12.1 Key Assumptions

The projections rest on a transparent set of operating and financial
assumptions, summarised below. Volume and pricing are deliberately
conservative; cost assumptions reflect current South African input
prices with realistic escalation.

Assumption Basis / value
Volume ramp 28,500 m³ (FY26) rising to 67,000 m³ (FY30)
Average selling price R1,665/m³ (FY26) escalating to R2,014/m³ (FY30)
Variable cost / m³ R1,160 (FY26) — materials + delivery
Gross margin 30.3% (FY26) expanding to 32.6% (FY30)
Debtor days 45 days
Creditor days 30 days
Inventory days 15 days
Corporate tax rate 27%
Term-debt rate 13.5% p.a. over 6 years
Depreciation Straight-line, ~11.8% blended
Discount rate (WACC) 16%
Exit multiple 4.5× EBITDA

Table 12.1 — Key operating and financial assumptions.

12.2 Funding Structure & Use of Funds

The Company seeks R44.0m of upfront capital, comprising R18.0m of
equity and R26.0m of senior term debt, alongside a R8.0m revolving
working-capital facility.
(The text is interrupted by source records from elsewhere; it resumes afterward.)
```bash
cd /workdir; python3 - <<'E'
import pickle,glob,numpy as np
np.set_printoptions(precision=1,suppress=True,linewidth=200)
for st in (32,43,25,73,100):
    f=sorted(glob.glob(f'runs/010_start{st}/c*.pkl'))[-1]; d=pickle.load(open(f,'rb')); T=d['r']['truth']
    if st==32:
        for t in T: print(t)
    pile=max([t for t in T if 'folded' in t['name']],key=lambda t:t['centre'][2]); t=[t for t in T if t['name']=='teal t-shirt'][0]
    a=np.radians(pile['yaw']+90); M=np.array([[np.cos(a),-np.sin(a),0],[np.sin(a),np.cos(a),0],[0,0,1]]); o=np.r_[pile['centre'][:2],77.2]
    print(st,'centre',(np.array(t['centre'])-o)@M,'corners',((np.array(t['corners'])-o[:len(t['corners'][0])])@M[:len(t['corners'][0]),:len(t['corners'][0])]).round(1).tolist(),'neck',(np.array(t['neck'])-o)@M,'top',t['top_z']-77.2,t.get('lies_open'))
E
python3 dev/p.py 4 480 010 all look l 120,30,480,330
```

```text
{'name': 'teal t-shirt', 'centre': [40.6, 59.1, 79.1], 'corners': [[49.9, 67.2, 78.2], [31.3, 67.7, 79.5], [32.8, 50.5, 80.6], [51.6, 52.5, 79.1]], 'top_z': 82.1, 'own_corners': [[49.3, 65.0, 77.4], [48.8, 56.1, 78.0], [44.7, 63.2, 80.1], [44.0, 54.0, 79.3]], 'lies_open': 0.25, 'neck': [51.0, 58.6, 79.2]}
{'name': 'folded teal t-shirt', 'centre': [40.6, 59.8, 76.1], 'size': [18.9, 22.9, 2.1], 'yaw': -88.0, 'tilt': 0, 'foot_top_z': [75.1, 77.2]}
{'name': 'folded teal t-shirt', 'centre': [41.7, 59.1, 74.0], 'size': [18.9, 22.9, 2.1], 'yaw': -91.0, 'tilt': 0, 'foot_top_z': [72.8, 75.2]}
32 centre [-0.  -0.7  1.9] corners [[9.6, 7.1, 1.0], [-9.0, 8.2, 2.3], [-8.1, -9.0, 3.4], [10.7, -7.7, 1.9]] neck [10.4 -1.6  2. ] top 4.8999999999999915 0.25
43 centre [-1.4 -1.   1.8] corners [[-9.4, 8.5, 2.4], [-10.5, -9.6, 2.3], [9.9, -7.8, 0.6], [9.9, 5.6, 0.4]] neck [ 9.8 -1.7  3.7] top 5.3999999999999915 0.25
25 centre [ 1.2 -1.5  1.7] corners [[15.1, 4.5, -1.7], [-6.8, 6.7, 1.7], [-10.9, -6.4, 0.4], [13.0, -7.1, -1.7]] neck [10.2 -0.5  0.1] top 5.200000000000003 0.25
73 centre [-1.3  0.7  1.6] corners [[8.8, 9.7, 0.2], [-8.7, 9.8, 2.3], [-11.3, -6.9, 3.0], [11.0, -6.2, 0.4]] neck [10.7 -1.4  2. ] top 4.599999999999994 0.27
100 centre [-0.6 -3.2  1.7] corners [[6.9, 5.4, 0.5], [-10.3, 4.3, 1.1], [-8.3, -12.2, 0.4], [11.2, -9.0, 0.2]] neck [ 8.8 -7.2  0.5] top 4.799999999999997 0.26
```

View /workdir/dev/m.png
The upfront raise is split 41% equity and 59%
debt — a conservative gearing that provides comfortable debt-service
headroom.

Figure 12.1
Figure 12.1 — Upfront capital structure.
Use of funds Amount (ZAR) Share
Batch plant & silos R9,800,000 22.3%
Truck mixers (6 units) R13,200,000 30.0%
Concrete pumps (2) R3,600,000 8.2%
Front-end loaders (2) R2,900,000 6.6%
Site works, yard, weighbridge R4,100,000 9.3%
Lab, IT, batching software R1,450,000 3.3%
Office & ablutions R950,000 2.2%
Working capital & contingency R8,000,000 18.2%
Total upfront funding R44,000,000 100.0%

Table 12.2 — Use of the upfront capital raise.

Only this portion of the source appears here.